Supervisors: Professor Jonathan Wells, Professor Mario Cortina-Borja
Background:
A major challenge today is to provide the global human population with adequate supplies of food-energy and safe drinking water (1,2). Moreover, this challenge will inevitably change in the future, due to interacting factors such as demographic trends and changes in human nutritional status, in particular the burgeoning global obesity epidemic. Predicting likely future population requirements for energy and water is extremely difficult, however, due to the lack of objective data on per capita food-energy and water intakes. It is well established that dietary intake records are highly prone to error, and also relate to what individuals actually consumed, rather than what would have been optimal for them to consume. Food sales data are widely available, but only indicate what food-energy was purchased, not consumed, while large proportions of the food produced globally go to waste. Meanwhile, global food-energy requirements are increasing in association with the rapid increase in overweight/obesity, and are also influenced by trends to more sedentary lifestyles. Both energy intake and water turnover can be measured accurately and objectively in individuals of any age using a stable isotope probe, the double-labelled water (DLW) method. The International Atomic Energy Agency has recently opened a global database of such measurements, already exceeding 6500 individual measurements from over 25 countries (3). Further data collection is ongoing.
Aims/Objectives:
The project will use these objective data on energy and water turnover to predict population food-energy and water requirements, by integrating needs across the demographic profile of individual countries. The student will initially focus on developing an appropriate prediction model of food energy and water requirements, using machine learning techniques. This model will then be applied to construct training and validation sets based on simulations using data from high-income countries. The primary aim is to predict changes in food-energy and water requirements associated with different levels of success, and underlying strategies, for resolving the obesity epidemic.
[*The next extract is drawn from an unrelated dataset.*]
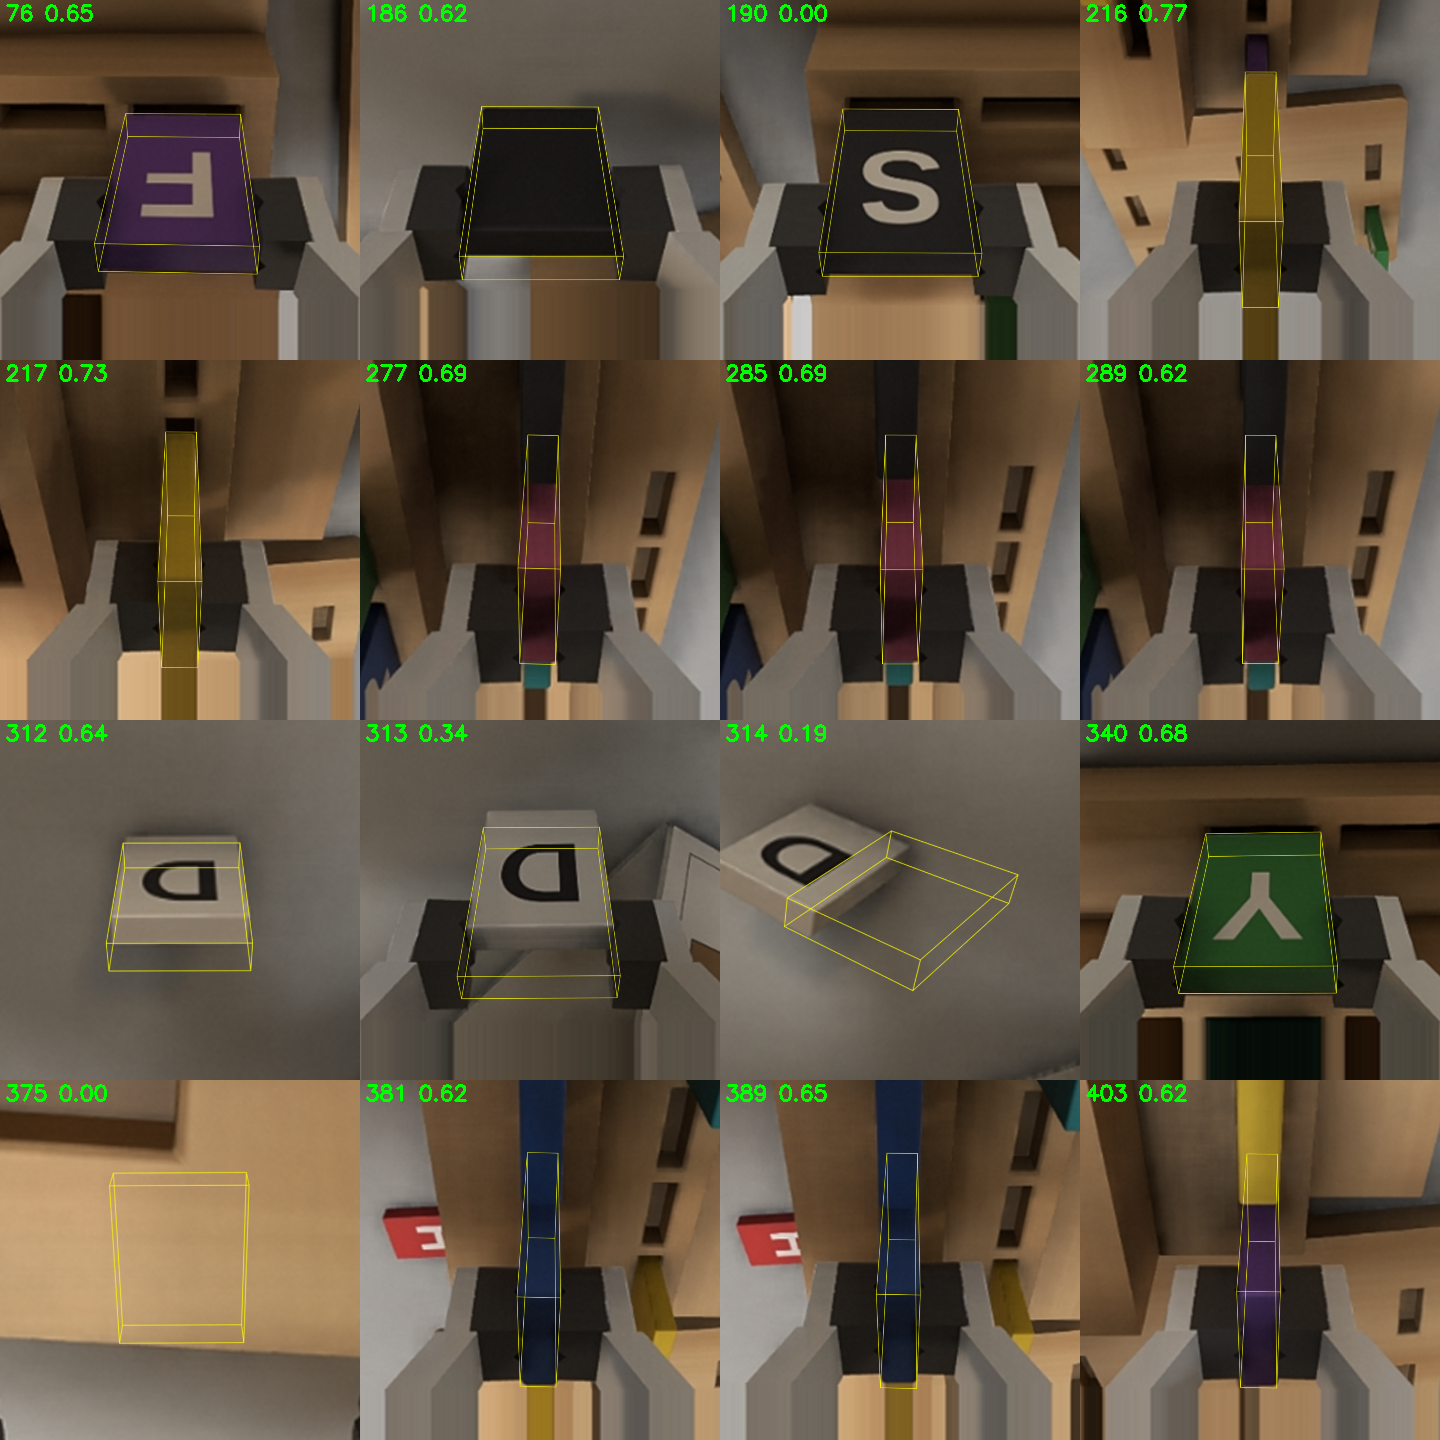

For example, tackling obesity by promoting dietary constraint is expected to reduce food-energy requirements, whereas promoting physical activity may reduce weight and improve health, but maintain energy turnover closer to baseline levels. The model will then be validated and tested with the latest DLW observations available. Aside from the scientific objectives, the project provides an excellent training opportunity for a researcher with interests in computational global health.
Methods:
The IAEA database contains data on energy and water turnover and body composition in individuals across the entire age-span from birth to >90 years, allowing population values to be integrated in association with age, sex and nutritional status. The machine learning models will be fitted in the Bayesian framework. Resampling methods, e.g. bootstrapping and cross-validation, will be used to address overfitting, generalisability, and trade-off between bias and variance. Later versions of models will incorporate estimates of the associations of childhood obesity with adult obesity, and child obesity in the next generation, in order to improve understanding of how contemporary efforts to reduce childhood and maternal obesity may impact food and water requirements in subsequent decades as populations age and reproduce.
Timeline:
Year 1: Training in Bayesian machine learning procedures using R or python. Development of a basic prediction model and construction of training, validation on datasets from the UK, and evaluation of its predictive properties.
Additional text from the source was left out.